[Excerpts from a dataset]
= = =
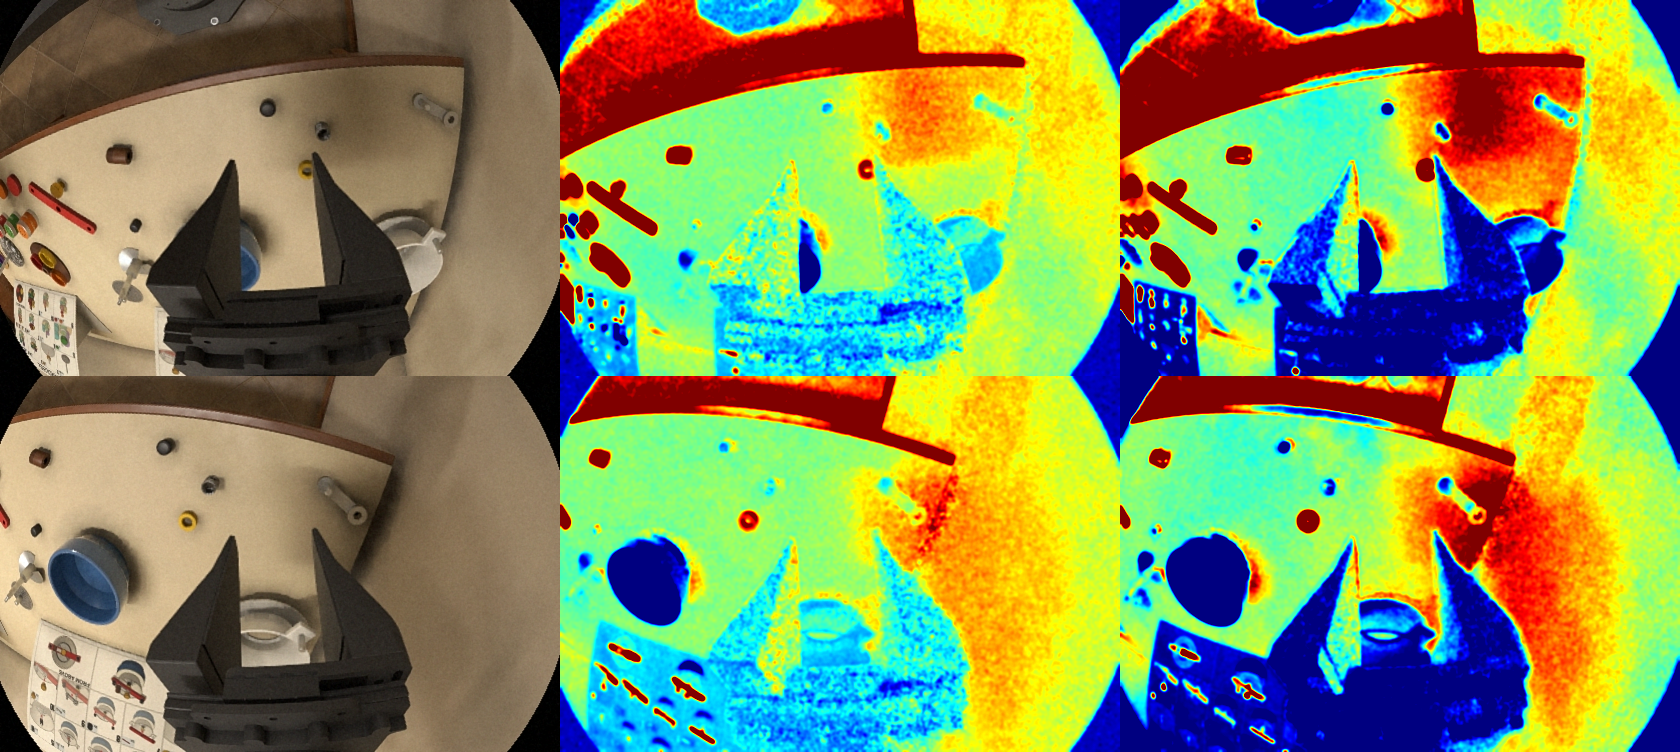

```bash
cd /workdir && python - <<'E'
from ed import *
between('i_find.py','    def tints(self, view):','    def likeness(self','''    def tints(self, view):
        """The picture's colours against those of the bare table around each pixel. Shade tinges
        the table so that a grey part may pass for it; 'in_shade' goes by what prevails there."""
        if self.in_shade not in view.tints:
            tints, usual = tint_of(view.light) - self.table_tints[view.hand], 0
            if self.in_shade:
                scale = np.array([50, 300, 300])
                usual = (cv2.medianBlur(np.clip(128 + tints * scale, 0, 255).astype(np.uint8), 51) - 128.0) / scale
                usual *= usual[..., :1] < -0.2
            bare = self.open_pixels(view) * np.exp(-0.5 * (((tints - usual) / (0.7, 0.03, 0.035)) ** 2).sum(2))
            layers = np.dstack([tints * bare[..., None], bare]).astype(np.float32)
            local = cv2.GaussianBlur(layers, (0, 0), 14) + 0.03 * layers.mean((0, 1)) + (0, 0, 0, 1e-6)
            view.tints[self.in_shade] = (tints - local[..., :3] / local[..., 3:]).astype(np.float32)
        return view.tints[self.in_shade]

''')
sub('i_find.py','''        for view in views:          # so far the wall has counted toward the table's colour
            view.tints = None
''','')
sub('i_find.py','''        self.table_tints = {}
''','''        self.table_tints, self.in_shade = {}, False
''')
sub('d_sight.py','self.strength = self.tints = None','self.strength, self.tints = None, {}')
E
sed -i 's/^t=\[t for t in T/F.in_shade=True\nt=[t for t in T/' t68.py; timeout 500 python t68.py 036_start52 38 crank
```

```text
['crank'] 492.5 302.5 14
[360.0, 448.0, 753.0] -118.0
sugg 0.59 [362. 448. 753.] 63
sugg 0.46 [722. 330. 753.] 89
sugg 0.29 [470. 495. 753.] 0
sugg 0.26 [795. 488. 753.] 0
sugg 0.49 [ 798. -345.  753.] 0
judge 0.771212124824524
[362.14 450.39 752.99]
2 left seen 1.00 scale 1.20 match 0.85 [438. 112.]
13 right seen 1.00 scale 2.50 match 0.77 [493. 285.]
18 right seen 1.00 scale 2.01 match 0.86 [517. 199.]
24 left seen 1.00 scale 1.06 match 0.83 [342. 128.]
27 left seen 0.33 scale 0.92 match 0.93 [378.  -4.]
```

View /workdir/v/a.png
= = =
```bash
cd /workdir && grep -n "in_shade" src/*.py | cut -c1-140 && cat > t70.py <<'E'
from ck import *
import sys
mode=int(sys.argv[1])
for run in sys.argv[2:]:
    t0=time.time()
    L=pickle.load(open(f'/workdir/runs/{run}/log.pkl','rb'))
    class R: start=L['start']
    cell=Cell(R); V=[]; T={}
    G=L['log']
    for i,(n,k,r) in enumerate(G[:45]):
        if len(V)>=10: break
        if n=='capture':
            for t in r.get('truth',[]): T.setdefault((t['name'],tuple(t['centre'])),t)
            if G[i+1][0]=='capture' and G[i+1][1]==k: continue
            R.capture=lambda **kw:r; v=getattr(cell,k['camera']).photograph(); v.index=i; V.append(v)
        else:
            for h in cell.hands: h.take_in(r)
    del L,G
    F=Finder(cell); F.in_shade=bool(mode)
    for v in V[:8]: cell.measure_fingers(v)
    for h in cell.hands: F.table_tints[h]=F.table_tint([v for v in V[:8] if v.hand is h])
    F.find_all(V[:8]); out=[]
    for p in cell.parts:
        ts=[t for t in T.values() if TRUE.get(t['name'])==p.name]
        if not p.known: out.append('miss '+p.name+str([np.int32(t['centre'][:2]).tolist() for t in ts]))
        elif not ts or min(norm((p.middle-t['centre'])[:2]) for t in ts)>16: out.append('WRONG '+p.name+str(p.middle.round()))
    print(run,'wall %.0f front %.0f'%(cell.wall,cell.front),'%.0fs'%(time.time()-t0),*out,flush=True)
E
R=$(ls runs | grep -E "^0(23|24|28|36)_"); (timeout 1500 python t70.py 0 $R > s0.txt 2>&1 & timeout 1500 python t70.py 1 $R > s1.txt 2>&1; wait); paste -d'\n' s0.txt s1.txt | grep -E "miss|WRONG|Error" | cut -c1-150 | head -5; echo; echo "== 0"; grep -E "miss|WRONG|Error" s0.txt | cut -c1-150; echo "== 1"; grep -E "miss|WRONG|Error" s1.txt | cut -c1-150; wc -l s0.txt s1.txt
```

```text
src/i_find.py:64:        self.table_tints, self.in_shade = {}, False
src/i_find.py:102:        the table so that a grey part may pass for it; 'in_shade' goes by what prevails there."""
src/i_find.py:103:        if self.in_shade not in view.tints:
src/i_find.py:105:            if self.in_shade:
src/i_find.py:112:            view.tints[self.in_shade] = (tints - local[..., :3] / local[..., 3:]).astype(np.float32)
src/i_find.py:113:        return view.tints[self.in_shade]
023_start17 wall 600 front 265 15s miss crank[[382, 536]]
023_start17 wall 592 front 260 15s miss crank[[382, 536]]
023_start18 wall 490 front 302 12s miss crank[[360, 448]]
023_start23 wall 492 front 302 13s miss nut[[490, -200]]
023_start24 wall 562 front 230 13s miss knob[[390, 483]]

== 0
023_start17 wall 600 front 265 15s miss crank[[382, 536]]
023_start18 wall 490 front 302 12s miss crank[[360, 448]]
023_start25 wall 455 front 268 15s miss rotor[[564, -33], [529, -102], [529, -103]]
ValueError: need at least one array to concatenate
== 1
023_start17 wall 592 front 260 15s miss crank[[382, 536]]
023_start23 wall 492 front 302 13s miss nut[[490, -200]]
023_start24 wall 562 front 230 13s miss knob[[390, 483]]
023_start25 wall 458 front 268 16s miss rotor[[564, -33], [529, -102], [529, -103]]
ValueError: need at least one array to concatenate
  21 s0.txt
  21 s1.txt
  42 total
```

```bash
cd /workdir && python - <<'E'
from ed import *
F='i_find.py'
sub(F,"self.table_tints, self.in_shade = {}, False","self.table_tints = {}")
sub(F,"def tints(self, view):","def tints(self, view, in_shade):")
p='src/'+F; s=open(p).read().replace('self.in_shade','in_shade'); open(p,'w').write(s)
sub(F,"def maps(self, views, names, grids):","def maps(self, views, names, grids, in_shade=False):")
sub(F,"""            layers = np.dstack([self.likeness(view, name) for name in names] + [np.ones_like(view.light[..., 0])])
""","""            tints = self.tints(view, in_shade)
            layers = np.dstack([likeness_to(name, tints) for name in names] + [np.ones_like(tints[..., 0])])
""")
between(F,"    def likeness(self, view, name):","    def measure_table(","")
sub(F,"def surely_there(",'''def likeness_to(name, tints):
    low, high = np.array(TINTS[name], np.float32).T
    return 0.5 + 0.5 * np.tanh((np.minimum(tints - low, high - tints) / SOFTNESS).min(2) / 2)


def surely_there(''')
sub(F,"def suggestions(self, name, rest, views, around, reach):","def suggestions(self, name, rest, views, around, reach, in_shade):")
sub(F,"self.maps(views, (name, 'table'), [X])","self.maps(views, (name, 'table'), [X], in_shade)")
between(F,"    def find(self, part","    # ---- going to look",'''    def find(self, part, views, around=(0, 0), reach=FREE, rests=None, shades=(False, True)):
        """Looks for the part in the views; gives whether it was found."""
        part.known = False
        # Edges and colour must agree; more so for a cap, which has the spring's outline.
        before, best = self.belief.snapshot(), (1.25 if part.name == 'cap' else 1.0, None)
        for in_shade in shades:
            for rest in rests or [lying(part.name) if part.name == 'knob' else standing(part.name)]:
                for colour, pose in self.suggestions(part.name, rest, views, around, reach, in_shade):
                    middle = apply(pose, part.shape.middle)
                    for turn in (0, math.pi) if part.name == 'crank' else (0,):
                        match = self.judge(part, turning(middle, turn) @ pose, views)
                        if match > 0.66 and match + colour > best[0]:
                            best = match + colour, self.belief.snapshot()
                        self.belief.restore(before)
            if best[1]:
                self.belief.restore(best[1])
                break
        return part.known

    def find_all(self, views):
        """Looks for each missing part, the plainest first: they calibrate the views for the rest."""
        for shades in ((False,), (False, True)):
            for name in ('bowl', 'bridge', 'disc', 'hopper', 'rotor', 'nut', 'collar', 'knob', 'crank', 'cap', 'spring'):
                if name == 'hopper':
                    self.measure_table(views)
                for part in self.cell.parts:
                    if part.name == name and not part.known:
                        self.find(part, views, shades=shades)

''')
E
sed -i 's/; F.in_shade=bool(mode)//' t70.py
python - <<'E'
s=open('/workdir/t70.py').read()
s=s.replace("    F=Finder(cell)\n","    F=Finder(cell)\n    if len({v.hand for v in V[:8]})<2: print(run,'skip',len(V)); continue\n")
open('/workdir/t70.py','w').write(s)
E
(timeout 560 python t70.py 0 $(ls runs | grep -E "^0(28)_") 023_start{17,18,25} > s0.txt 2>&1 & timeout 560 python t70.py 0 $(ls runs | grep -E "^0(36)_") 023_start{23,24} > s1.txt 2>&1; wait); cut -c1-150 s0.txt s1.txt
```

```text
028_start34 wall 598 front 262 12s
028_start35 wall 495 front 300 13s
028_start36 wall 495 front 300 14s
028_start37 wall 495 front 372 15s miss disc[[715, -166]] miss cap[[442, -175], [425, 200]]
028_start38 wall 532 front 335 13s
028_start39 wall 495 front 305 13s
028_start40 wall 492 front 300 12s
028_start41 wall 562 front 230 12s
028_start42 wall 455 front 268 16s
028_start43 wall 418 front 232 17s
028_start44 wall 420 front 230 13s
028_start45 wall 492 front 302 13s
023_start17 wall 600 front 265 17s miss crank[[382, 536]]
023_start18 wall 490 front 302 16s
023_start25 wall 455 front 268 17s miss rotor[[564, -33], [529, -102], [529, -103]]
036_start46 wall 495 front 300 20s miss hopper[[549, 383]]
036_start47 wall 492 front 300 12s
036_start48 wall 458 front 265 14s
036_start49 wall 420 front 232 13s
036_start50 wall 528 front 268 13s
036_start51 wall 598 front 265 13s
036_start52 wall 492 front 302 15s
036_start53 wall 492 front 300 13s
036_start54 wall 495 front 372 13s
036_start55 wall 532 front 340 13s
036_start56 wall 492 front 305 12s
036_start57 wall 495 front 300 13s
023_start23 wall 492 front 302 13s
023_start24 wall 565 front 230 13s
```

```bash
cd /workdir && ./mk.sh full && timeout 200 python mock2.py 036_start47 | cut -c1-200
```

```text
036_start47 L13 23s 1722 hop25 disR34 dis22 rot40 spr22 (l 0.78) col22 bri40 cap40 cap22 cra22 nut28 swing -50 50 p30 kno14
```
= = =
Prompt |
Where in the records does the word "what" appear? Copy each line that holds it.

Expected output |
        the table so that a grey part may pass for it; 'in_shade' goes by what prevails there."""
src/i_find.py:102:        the table so that a grey part may pass for it; 'in_shade' goes by what prevails there."""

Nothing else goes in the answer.